Essentially, I don't like the idea much, but I'm forced to admit it's not entirely impossible in a limited sense.
Queenie
I believe in pre-destination to a point. Some things are just meant to be. There are people in my life, and events that have happened which I really think were destined to be.

I'm not saying that I don't believe in free will and that we can't exhibit some control over the events and situations in our lives just some events really feel that they are meant to be and those tend to be the live changing experiences.

Q
Whitgar
QUOTE(Ondia @ May 31 2005, 12:42 AM)
  If Reality (or the God/dess/e/s, or whoever you please) give us signs and guide us and whatnot, who's to say they don't occasionally also develop an opinion as to where we should end up?
*



The gods may indeed have an opinion of where you should end up and may indeed guide you, but this is not pre-destination. Your parents may have had an opinion on where you should end up and may indeed have guided you; if you ended up where they wanted you to end up would that also have been pre-destination?
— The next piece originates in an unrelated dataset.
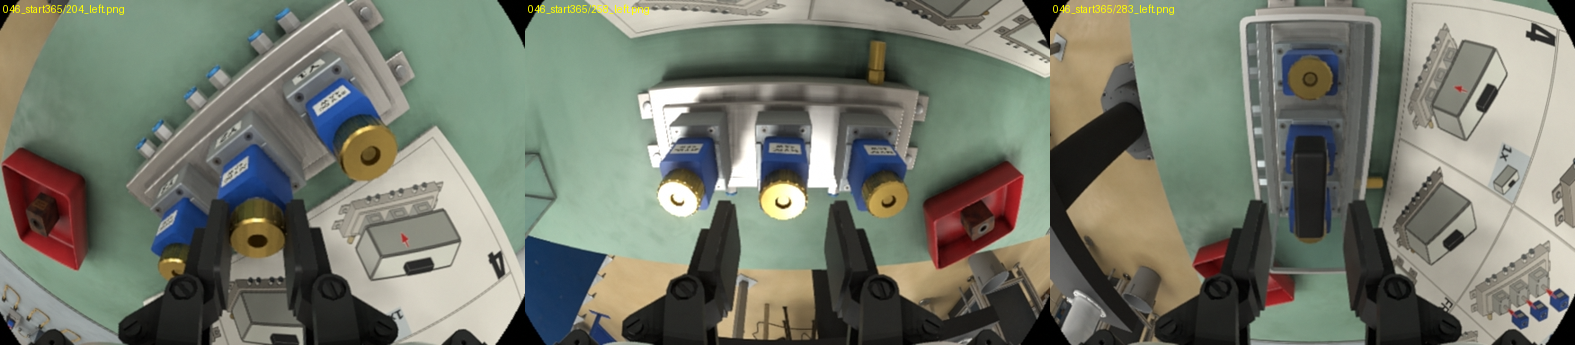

The gods may guide you, but you are also free to ignore there advice and therefore end up somewhere else. So this is not pre-destination. Even if you choose to listen to the advice of the gods , and follow it rigidly, ending up where they want you to (assuming they have a plan for you), this is still not pre-destination.

Esk
Sorry Whitgar are you stating opinion or fact here? Sometimes with you it's hard to tell. Your opinions are ones which clearly mean a lot to you but try to remember that your truth may not be everyones.
Whitgar
QUOTE(Esk @ May 31 2005, 10:39 AM)
Sorry Whitgar are you stating opinion or fact here? Sometimes with you it's hard to tell. Your opinions are ones which clearly mean a lot to you but try to remember that your truth may not be everyones.
*




The first paragraph of my last post was a question?

The second paragraph simply pointed out that if a person has a choice in the matter and this choice has an effect on where the person ends up then this is clearly not pre-destination.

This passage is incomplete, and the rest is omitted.